Мои деревья были еще маленькими, и осенние ветры не ревели в их ветвях, зато весенний ветерок приносил с соседних лугов аромат цветов и изливал его на мою долину.

Я сделал несколько пристроек к своей хижине; я украсил ее кирпичную стену портиком — его поддерживали две черные мраморные колонны и две беломраморные кариатиды: в память об Афинах. Собирался я также выстроить сбоку башню, а пока сделал ложные зубцы * на стене, отделяющей мои владения от дороги; таким образом, я первым отдал дань той страсти к средневековью, которая нынче лишает рассудка всех французов. Волчья долина — единственное мое достояние, об утрате которого я сожалею; видно, мне на роду написано остаться ни с чем. Простившись с Волчьей долиной, я основал богадельню Марии Терезы и в конце концов также был принужден ее покинуть. Теперь судьбе не удастся привязать меня ни к какому, даже самому крошечному клочку земли; отныне у меня не будет иного сада, кроме тех носящих столь прекрасные имена улиц, которые окружают Дом инвалидов и по которым я прогуливаюсь в обществе моих одноруких и одноногих собратьев. Неподалеку высится кипарис г‑жи де Бомон *; среди этих просторов некогда опиралась на мою руку высокая и стройная герцогиня Шатийонская. Теперь я подставляю руку одному лишь времени: как это тяжко!

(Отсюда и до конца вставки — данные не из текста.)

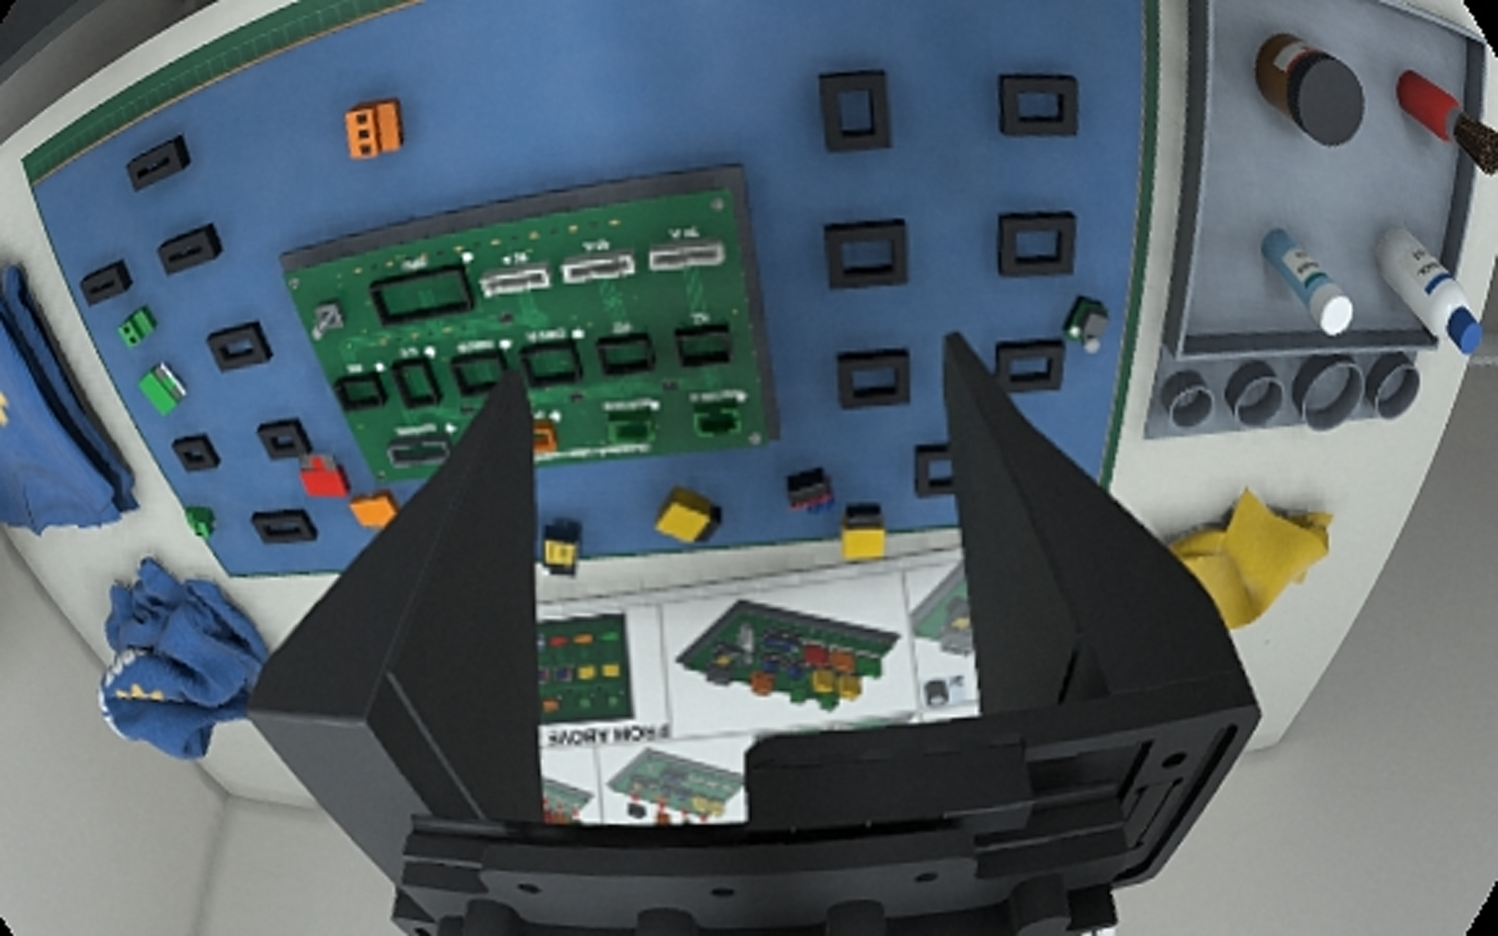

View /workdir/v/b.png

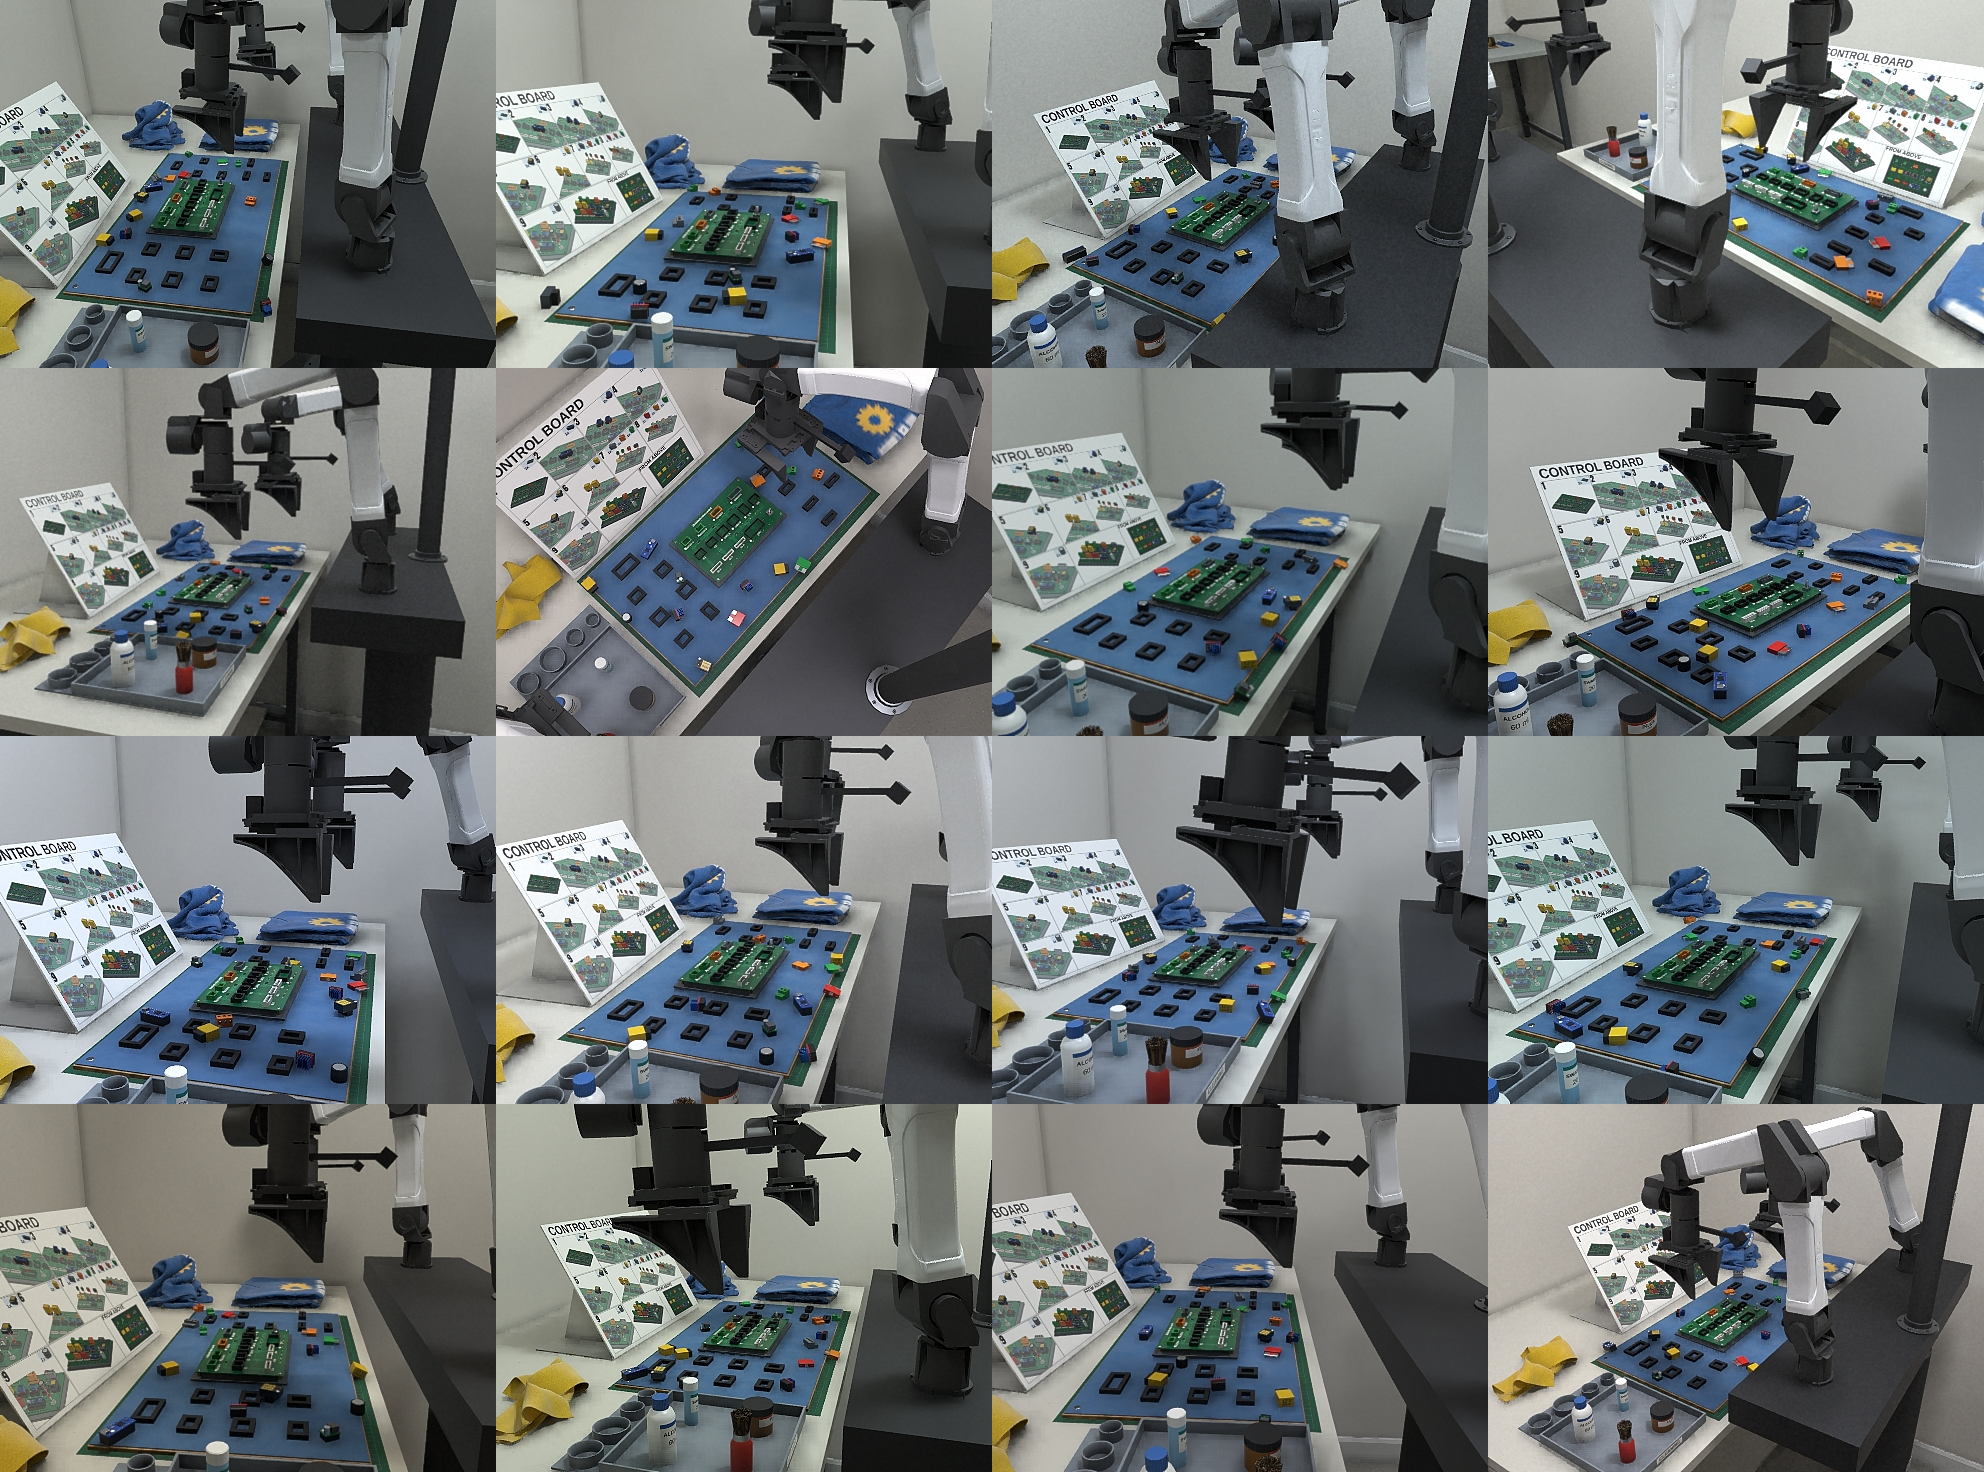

Я с наслаждением работал над «Записками»; продвигались вперед и «Мученики»; я уже прочел несколько книг этой поэмы г‑ну де Фонтану. Я расположился в кругу своих воспоминаний, как в большой библиотеке: я справлялся то с одним из них, то с другим, а затем со вздохом закрывал свою летопись, убеждаясь, что солнечные лучи разрушают ее тайну. Пролейте свет на дни вашей жизни — и они перестанут быть тем, чем были.

В июле 1808 года я захворал и принужден был возвратиться в Париж. Доктора плохо лечили меня, и болезнь сделалась опасной. При Гиппократе в преисподней недоставало мертвецов, гласит эпиграмма: благодаря нашим современным Гиппократам в покойниках недостатка нет.

Быть может, то был единственный миг, когда на пороге смерти у меня возникло желание жить. Когда я падал с ног от слабости, а это случалось часто, я говорил г‑же де Шатобриан: «Будьте покойны, я выкарабкаюсь». Я лишался чувств, но горел внутренним нетерпением, ибо нечто, известное одному лишь Господу, привязывало меня к жизни. Кроме всего прочего, я страстно желал закончить то, что почитал и почитаю до сего дня самым правильным своим сочинением. Болезнь была платой за тяготы, перенесенные мною во время путешествия на Восток.

Жироде закончил мой портрет. Он написал меня мрачным, каким я тогда и был, но вложил в полотно весь свой гений. Г‑н Денон получил шедевр для салона; как образцовый царедворец он поспешил повесить его в укромном уголке. Бонапарт, пройдя по всей выставке и оглядев все картины, осведомился: «А где портрет Шатобриана?» Он знал, что портрет здесь: пришлось извлечь преступника из тайника. Бонапарт, чье великодушие уже иссякло, сказал, взглянув на мое изображение: «У него вид заговорщика, который лезет в дом через дымоход».

{Визит кузена Шатобриана Моро в Волчью долину}

6.

«Мученики»

Перейти на страницу:

Похожие книги

Академик Императорской Академии Художеств Николай Васильевич Глоба и Строгановское училище
Академик Императорской Академии Художеств Николай Васильевич Глоба и Строгановское училище

Настоящее издание посвящено малоизученной теме – истории Строгановского Императорского художественно-промышленного училища в период с 1896 по 1917 г. и его последнему директору – академику Н.В. Глобе, эмигрировавшему из советской России в 1925 г. В сборник вошли статьи отечественных и зарубежных исследователей, рассматривающие личность Н. Глобы в широком контексте художественной жизни предреволюционной и послереволюционной России, а также русской эмиграции. Большинство материалов, архивных документов и фактов представлено и проанализировано впервые.Для искусствоведов, художников, преподавателей и историков отечественной культуры, для широкого круга читателей.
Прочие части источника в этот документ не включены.